Managing Editor Annie Tuttle and Editor & Publisher Dave Duffy.
Managing Editor Annie Tuttle and Editor & Publisher Dave Duffy.
How to send feedback to Backwoods Home Magazine

Archive for the ‘Self-reliance’ Category

 

Article Correction Needed

Tuesday, November 24th, 2009

Dear Editor,

In the article, With commonsense planning, you can survive hard times,  under SALT you state that iodized salt is used for canning pickles and meat preservation. NON-IODIZED salt is used. This needs to be corrected immediately before you kill somebody.

Sincerely,

Dinah M.
Certified Home Canner

Dinah,

This is a typo and should read “non-iodized salt”. However, using iodized salt will not kill anyone.

The reason you don’t use iodized salt in pickling is that when combined with certain natural occurring minerals in some water, it can darken your pickles.

Most table salt used in the US is iodized and it has been strongly recommended that consumers USE iodized salt as it combats iodine deficiency possible in some areas of the country.

Used in such minute amounts, it certainly won’t poison anyone. I use iodized salt in most of my canning and have for decades.

Jackie (and still alive!)

 

Welcome to the desert!

Sunday, November 22nd, 2009

I loved your article in the latest BHM. I can sympathize with your recent move.
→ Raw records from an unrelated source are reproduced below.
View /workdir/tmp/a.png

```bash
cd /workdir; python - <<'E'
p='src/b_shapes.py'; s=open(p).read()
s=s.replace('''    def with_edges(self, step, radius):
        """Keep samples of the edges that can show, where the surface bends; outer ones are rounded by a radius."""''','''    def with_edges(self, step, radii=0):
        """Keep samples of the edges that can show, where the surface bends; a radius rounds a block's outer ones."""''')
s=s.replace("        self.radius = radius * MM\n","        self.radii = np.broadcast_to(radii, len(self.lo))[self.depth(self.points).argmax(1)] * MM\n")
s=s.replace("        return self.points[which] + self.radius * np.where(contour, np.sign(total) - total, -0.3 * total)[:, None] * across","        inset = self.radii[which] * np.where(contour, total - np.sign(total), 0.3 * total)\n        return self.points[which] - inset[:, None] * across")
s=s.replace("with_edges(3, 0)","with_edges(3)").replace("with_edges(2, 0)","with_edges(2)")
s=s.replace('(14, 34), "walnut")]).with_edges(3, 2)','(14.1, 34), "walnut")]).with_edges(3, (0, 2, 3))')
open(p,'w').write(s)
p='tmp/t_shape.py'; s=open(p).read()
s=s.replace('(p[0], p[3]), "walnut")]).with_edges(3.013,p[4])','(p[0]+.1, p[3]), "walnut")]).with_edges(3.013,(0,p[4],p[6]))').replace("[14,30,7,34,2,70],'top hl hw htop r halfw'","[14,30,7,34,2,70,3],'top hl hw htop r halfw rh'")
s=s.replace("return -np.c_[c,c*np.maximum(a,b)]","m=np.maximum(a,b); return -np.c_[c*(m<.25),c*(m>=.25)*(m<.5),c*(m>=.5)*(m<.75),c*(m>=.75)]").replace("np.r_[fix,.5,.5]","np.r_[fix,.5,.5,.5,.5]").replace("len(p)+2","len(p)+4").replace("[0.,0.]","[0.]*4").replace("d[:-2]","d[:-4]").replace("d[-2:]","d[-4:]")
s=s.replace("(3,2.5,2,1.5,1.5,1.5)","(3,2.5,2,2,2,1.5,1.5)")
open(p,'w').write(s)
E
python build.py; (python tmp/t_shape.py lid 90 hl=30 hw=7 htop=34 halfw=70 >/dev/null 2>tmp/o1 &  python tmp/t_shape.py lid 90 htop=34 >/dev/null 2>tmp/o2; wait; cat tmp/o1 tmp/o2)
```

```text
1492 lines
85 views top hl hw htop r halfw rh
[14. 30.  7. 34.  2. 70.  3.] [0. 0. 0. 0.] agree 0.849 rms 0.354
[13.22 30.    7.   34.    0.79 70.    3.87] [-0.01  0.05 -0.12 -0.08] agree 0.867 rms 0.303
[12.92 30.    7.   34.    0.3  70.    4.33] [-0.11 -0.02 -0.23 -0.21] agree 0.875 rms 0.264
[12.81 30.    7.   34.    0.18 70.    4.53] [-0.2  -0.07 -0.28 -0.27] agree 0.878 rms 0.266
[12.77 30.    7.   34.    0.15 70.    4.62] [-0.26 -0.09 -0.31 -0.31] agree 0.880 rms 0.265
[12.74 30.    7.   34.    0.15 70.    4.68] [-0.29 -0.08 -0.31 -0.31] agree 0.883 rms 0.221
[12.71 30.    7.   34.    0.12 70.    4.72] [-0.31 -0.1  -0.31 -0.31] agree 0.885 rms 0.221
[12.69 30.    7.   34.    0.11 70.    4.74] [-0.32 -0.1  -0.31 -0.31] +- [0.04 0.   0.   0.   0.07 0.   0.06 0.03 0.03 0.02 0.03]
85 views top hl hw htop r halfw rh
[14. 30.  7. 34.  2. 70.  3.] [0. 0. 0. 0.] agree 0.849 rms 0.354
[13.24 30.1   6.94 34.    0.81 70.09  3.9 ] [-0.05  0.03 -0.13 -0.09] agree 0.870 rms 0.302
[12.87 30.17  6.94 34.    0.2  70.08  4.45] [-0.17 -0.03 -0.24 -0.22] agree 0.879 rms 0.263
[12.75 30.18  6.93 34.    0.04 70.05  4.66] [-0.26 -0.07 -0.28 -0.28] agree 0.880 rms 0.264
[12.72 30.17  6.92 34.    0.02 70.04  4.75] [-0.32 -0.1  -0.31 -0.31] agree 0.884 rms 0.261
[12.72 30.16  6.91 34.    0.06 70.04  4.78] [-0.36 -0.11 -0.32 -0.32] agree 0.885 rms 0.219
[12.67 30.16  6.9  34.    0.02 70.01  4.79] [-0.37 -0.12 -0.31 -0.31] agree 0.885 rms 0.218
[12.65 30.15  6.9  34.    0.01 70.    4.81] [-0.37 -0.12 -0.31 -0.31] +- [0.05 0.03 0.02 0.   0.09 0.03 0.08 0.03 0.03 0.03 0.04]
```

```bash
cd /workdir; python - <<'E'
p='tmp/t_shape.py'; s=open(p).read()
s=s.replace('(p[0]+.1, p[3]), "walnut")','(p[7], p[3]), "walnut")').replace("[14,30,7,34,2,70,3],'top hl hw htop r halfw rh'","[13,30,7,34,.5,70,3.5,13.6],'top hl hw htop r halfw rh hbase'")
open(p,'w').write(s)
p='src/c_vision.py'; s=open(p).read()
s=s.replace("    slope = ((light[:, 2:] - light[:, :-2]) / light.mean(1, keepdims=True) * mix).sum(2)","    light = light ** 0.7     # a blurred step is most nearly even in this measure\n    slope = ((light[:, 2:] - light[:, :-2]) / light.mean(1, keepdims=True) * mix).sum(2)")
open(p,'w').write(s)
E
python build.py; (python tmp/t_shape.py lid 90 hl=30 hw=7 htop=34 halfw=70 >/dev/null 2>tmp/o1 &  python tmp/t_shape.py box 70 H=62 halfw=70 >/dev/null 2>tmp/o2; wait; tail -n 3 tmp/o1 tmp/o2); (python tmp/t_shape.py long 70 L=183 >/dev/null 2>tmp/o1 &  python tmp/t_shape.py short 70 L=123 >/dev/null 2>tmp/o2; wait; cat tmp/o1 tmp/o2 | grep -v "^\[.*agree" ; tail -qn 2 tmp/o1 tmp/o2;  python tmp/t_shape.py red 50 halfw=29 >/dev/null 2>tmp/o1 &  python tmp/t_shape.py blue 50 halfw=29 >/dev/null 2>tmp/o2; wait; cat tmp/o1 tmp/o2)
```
I myself moved several years ago from Orange County, California to Moab, Utah. Though I don’t regret it all, even though I went through a good deal of culture shock and awkward acclimatization as well.

I’d love to see you write more articles on self-reliant living in the high desert. Most of the BHM staff has (understandably) a northwestern climate slant on the tips and advice they proffer.

I hope you come to love 300 plus of full sun a year. I think it makes winter more bearable even if it never gets above freezing.

Keep the Faith!

Ardell Hollobaugh

 

Post-construction cleaning

Saturday, November 21st, 2009

Just wanted to thank you for giving me knowledge on post-construction cleaning. I appreciate it, and I’m sure a lot of others do too.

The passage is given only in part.